Sep 23, 2023
Generation of stable cell lines via lentiviral transduction
- 1Sascha Martens lab, University of Vienna, Max Perutz Labs - Vienna (AT)
Protocol Citation: Elias Adriaenssens 2023. Generation of stable cell lines via lentiviral transduction. protocols.io https://dx.doi.org/10.17504/protocols.io.6qpvr3e5pvmk/v1
License: This is an open access protocol distributed under the terms of the Creative Commons Attribution License, which permits unrestricted use, distribution, and reproduction in any medium, provided the original author and source are credited
Protocol status: Working
We use this protocol and it's working
Created: June 26, 2023
Last Modified: May 31, 2024
Protocol Integer ID: 84010
Keywords: ASAPCRN
Funders Acknowledgement:
Aligning Science Across Parkinson’s (ASAP)
Grant ID: ASAP-000350
Marie Skłodowska-Curie MSCA Postdoctoral fellowship
Grant ID: 101062916
Abstract
Here, we describe a protocol to generate stable cell lines using a lentivirus system. Please note that necessary safety measures are to be taken in working with lentivirus.
Attachments
751-1919.pdf
120KB
Materials
MATERIALS
Cell lines
- HEK293T for virus packaging and propagation
- HeLa cells
Plasmids
- Gag/Pol plasmid
- VSV-G plasmid
- Lentiviral vectors (pHAGE-FKBP-GFP-GOI)
Note
Note: We purify plasmids using a QIAGEN Plasmid Maxi kit following the manufacturer’s protocols and ensure sterile reagents are used and mixtures prepared in tissue culture hood to avoid contamination.
Media and Reagents
- DMEM
- 10% FBS
- 1% Penicillin-Streptomycin
- 1% non-essential amino acids
- 25 mM HEPES
Transfection media (for HEK293T cells)
- Opti-MEM I Reduced Serum Medium (Gibco)
- Lipofectamine 3000 (ThermoFisher) or PEI Max (MW 40000, Polysciences)
- Polybrene (Sigma)
Safety warnings
Please note that necessary safety measures must be taken to work with lentivirus.
Packaging lentiviral plasmid into a lentiviral particles for in…
Packaging lentiviral plasmid into a lentiviral particles for in…
2d 0h 20m
Grow HEK293T cells to 60-70% confluency in Growth media in a 6-well Petri Dish.

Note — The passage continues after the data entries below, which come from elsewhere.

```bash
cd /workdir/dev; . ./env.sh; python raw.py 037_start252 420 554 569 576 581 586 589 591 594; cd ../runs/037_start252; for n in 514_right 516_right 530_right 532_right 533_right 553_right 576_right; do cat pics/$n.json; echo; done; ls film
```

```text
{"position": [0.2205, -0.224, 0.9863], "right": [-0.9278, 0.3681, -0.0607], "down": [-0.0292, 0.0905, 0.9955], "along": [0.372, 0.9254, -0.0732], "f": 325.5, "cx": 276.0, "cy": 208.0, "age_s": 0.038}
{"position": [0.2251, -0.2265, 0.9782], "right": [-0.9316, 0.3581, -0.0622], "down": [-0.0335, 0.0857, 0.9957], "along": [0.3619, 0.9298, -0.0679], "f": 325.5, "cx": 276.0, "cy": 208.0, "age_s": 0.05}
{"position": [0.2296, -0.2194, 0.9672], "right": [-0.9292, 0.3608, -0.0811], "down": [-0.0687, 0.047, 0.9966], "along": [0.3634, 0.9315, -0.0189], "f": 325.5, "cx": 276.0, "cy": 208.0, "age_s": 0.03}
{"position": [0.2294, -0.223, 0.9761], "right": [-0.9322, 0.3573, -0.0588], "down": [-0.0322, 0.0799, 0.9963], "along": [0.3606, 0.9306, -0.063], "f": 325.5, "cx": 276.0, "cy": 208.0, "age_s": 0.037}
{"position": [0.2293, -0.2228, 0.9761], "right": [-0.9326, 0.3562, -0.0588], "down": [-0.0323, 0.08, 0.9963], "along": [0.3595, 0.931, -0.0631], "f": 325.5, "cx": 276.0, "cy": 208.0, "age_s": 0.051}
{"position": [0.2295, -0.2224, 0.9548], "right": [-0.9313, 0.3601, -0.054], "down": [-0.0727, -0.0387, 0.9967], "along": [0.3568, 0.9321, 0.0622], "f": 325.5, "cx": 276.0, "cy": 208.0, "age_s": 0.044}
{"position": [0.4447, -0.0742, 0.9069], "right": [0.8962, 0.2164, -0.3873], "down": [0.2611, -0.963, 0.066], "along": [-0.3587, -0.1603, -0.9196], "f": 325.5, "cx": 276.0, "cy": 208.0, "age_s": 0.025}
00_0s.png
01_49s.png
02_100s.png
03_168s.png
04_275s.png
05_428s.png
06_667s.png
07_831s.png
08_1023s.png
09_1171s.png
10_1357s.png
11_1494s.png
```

Prepare a transfection mix in a sterile 1.5 ml Eppendorf tube, containing:
| A | B | |
| Lentiviral vector with your gene-of-interest | 1500 ng | |
| Gag/Pol plasmid | 1000 ng | |
| VSV-G plasmid | 500 ng | |
| P3000 reagent (Lipofectamine 3000 kit) | 5 µL | |
| OptiMem | 125 µL |
Prepare Lipofectamine 3000 mixture in a sterile 1.5 ml Eppendorf tube, containing:
| A | B | |
| Lipofectamine 3000 | 5 µL | |
| OptiMem | 125 µL |
Incubate each mixture (from steps 2 and 3) separately for ~ 00:05:00 at Room temperature .
5m
Mix the two suspensions and incubate at Room temperature for 00:15:00 .
15m
Add the mixture drop-wise to the cells from step 1 using a P1000 sterile pipette.
Incubate cells at 37 °C for 24:00:00 .
1d
Collect the supernatant from the cells (that now contains the lentiviruses) and pass it through a 0.45 µm syringe filter. If needed, add fresh growth medium and collect this too 24:00:00 later.
1d
Lentiviral infection of HeLa cells
Lentiviral infection of HeLa cells
1d
Add 2 µL of polybrene (8 mg/ml) to 2 mL of lentivirus infection media from step 8 to HeLa cells seeded in 6-well plate (at 700.000/well) at 60% confluence.
Incubate at 37 °C for 24:00:00 .
1d
Change media to fresh medium and incubate until confluency. Split three times before cells can leave the viral S2 lab.
Cells can now be passaged and plated for experiments or frozen down for long-term storage in liquid nitrogen.
Note
Freezing media: growth media added with 20% FBS and 10% v/v DMSO.